Abnormalities of Chr9q were frequently detected in non-Hodgkin lymphoma, especially loss of Chr9q[31]. Both Type-I EATL and MEITL were characterized by Chr9q gains[32], and its frequency could be up to 75% in MEITL[3, 33]. Our research had verified that amplification of Chr9q(7/9) was the most common chromosome copy number variant in MEITL, and multiple important oncogenes on Chr9q showed consistent amplifications. Five cases also had mutations of JAK-STAT pathway-related genes at the same time. Though recurrent Chr9q gains were reported in mantle cell lymphoma(MCL), its frequency was lower, and the characteristic mutated genes in MCL were not related to the JAK-STAT pathway. These findings indicated that a combination of genetic mutations and Chr9q gains could be used as one of the molecular features of MEITL diagnosis.

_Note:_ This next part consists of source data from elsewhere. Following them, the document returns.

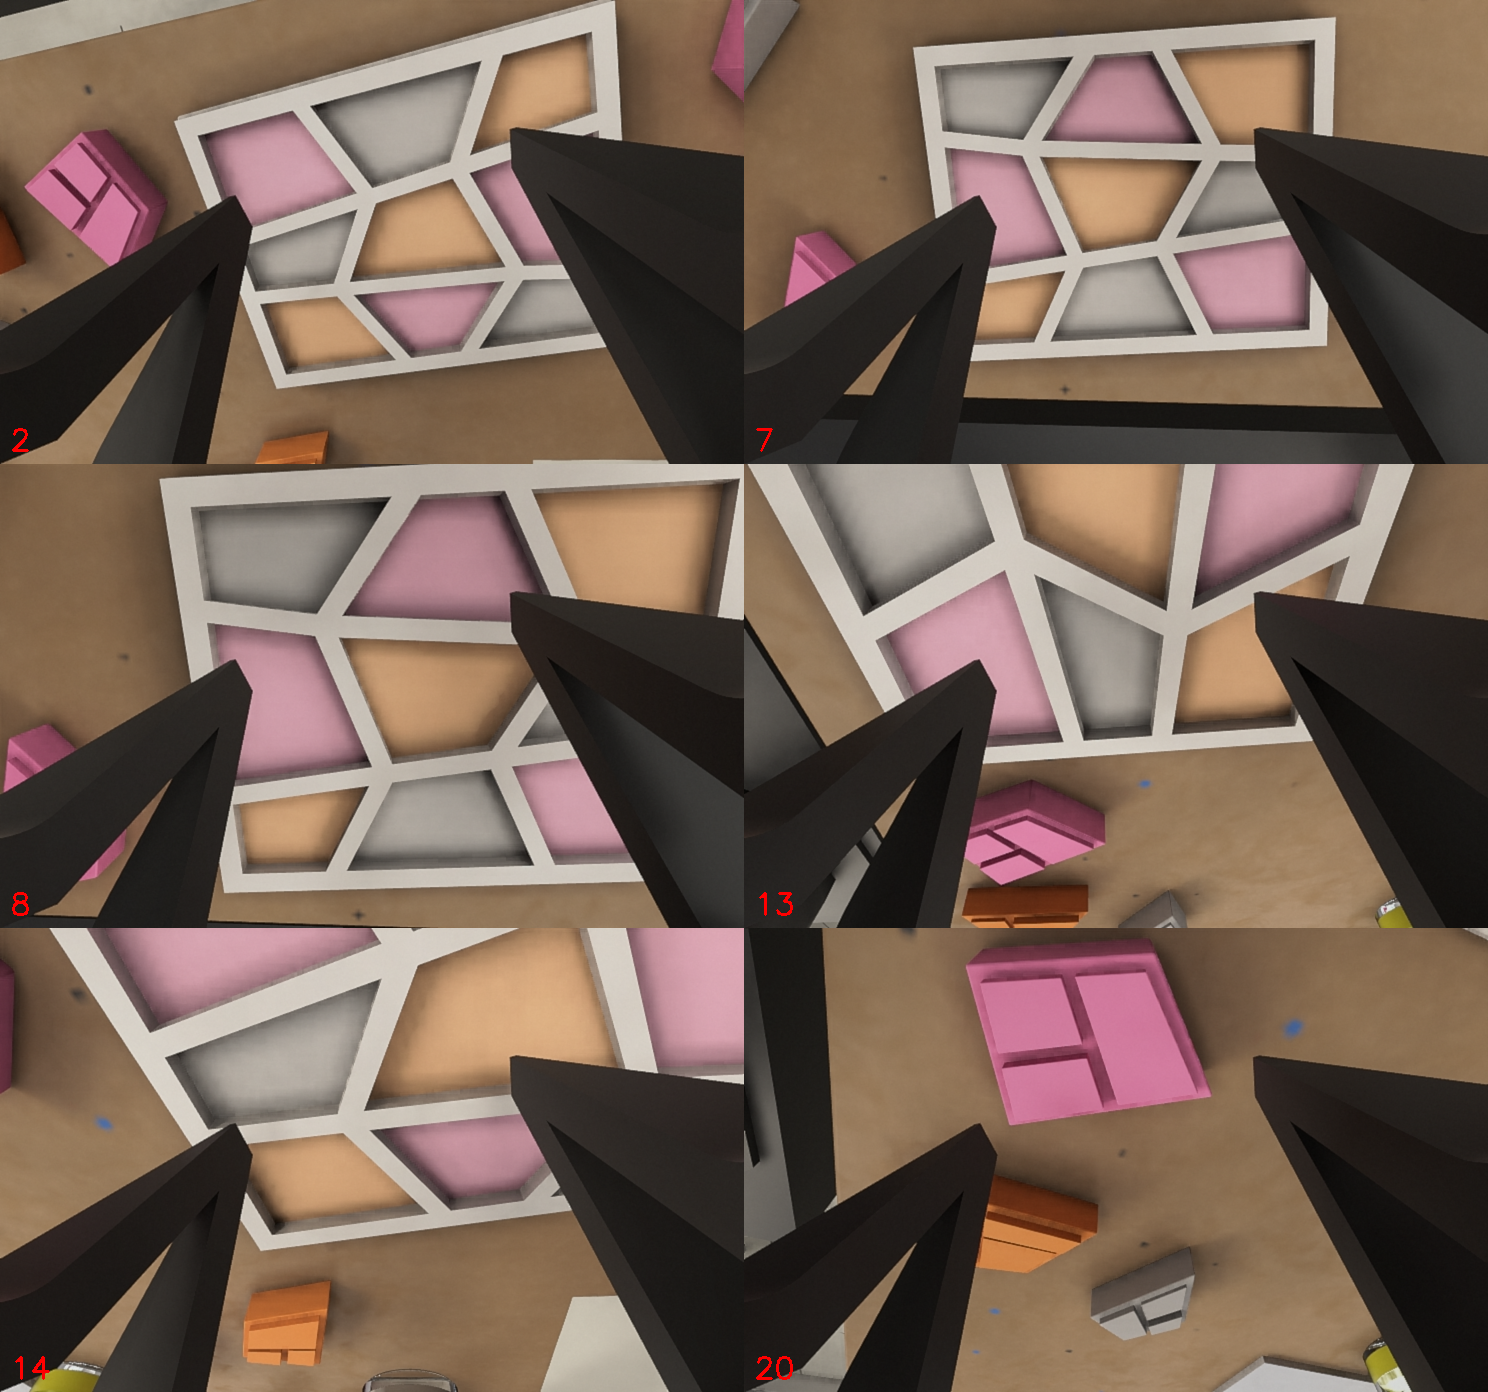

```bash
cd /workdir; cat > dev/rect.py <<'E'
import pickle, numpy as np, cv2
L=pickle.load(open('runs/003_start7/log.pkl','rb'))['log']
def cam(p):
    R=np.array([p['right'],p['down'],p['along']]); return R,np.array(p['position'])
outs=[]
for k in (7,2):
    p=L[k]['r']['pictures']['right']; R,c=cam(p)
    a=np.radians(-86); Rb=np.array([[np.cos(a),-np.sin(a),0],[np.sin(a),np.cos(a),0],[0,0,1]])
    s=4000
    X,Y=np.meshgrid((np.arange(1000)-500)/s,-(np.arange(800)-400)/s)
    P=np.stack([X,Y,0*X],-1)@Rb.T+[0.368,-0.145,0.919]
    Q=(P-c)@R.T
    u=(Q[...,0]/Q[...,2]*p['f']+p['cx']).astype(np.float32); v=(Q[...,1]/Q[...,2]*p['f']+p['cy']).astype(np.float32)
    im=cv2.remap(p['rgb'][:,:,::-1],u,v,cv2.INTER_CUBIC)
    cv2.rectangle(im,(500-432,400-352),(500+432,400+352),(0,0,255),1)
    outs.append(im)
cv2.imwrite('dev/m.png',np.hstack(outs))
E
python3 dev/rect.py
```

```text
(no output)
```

There were some limitations in the current research. First, due to the small sample size, we have not yet analyzed the correlation between the genetic changes and clinicopathological manifestations. Second, the pathogenic mechanisms of the above genetic changes on MEITL have not been further studied. We will continue to collect Chinese MEITL cases to solve the above problems and verify our results.